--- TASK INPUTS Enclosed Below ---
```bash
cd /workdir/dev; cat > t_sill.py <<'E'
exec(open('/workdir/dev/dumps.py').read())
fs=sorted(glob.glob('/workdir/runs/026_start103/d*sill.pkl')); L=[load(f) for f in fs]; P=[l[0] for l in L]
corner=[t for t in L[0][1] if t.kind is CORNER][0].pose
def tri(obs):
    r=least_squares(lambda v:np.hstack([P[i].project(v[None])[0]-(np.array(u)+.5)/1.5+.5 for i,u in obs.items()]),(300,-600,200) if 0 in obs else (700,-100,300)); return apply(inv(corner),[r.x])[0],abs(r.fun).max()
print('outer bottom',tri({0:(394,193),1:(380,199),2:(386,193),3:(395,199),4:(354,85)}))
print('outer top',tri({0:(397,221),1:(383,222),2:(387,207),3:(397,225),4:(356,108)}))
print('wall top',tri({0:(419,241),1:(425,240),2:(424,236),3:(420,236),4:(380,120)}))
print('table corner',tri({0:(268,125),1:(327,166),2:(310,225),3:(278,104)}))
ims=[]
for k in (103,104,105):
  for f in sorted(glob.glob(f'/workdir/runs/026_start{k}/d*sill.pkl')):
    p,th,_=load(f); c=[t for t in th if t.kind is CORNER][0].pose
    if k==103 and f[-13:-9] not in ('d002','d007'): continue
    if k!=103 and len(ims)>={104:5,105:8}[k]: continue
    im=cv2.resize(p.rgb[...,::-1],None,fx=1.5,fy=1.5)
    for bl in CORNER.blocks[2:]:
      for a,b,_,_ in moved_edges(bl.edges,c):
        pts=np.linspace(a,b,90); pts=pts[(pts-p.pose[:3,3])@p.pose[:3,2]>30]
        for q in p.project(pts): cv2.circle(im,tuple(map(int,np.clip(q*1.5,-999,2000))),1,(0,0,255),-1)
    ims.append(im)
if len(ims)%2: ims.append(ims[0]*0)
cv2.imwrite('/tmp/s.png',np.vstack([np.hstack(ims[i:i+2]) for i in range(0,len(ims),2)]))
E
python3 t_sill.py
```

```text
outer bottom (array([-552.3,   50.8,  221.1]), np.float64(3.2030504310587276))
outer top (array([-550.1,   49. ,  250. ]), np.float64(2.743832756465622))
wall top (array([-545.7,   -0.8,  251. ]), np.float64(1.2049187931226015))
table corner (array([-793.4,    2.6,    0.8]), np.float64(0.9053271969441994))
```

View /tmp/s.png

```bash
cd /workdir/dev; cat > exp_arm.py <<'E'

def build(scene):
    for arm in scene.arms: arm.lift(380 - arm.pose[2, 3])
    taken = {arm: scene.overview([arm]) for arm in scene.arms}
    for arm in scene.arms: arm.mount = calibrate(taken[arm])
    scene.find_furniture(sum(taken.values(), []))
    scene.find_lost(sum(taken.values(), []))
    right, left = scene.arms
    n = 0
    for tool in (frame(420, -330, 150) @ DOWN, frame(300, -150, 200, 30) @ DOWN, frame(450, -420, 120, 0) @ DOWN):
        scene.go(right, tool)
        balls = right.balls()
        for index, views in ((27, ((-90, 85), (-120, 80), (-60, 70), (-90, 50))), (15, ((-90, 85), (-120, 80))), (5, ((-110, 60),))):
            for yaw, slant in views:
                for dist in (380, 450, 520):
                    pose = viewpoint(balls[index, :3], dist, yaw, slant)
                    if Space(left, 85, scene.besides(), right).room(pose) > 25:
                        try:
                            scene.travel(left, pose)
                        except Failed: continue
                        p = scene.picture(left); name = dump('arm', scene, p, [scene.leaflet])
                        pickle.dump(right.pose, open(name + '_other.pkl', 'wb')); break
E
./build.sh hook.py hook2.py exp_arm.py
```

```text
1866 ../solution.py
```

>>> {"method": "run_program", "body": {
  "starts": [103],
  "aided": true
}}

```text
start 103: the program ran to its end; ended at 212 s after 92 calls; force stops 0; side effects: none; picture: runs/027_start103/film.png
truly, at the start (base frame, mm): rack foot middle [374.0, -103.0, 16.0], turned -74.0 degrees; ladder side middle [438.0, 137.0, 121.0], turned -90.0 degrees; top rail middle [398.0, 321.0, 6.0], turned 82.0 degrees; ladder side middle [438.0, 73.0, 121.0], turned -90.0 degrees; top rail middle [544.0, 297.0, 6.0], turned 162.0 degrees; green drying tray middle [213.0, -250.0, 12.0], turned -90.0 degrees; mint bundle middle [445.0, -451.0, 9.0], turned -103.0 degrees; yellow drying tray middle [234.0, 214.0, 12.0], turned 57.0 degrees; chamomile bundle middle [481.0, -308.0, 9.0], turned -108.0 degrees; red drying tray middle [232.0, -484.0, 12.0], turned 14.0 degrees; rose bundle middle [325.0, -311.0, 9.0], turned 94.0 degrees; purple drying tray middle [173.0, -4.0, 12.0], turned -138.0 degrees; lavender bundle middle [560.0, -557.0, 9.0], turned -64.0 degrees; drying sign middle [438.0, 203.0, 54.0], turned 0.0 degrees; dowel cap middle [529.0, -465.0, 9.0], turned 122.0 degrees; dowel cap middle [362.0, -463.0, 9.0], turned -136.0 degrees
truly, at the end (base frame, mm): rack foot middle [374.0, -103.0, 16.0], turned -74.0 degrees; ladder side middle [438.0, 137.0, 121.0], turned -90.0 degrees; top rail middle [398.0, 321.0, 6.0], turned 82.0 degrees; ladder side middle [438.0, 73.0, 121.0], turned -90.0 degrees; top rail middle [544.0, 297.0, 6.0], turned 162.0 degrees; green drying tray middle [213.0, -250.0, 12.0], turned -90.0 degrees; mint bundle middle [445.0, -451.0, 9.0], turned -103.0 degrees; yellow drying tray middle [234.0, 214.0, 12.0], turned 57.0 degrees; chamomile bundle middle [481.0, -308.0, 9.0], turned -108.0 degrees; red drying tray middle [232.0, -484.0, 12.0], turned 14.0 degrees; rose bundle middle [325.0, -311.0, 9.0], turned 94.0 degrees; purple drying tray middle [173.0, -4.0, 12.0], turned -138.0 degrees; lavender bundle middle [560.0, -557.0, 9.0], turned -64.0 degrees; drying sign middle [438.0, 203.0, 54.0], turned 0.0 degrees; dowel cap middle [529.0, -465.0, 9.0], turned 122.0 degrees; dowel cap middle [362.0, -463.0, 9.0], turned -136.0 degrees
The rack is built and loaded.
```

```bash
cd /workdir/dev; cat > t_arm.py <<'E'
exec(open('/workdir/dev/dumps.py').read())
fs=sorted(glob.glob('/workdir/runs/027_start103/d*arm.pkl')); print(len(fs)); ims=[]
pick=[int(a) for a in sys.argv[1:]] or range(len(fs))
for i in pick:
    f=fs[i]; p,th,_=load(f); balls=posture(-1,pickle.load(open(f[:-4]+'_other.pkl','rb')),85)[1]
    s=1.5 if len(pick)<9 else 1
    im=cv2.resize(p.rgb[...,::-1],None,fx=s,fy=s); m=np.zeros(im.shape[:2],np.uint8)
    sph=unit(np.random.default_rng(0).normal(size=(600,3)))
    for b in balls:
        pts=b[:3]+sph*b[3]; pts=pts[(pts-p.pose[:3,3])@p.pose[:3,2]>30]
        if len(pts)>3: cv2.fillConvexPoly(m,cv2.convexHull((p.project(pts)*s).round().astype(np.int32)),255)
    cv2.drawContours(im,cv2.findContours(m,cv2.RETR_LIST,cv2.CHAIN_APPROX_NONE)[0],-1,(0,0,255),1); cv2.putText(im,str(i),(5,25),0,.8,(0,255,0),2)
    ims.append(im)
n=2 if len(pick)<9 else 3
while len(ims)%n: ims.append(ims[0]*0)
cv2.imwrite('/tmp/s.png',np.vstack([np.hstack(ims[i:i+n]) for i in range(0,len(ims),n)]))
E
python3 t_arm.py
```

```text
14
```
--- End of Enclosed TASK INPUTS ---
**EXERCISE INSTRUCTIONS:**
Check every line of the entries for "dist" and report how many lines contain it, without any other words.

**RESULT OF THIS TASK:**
2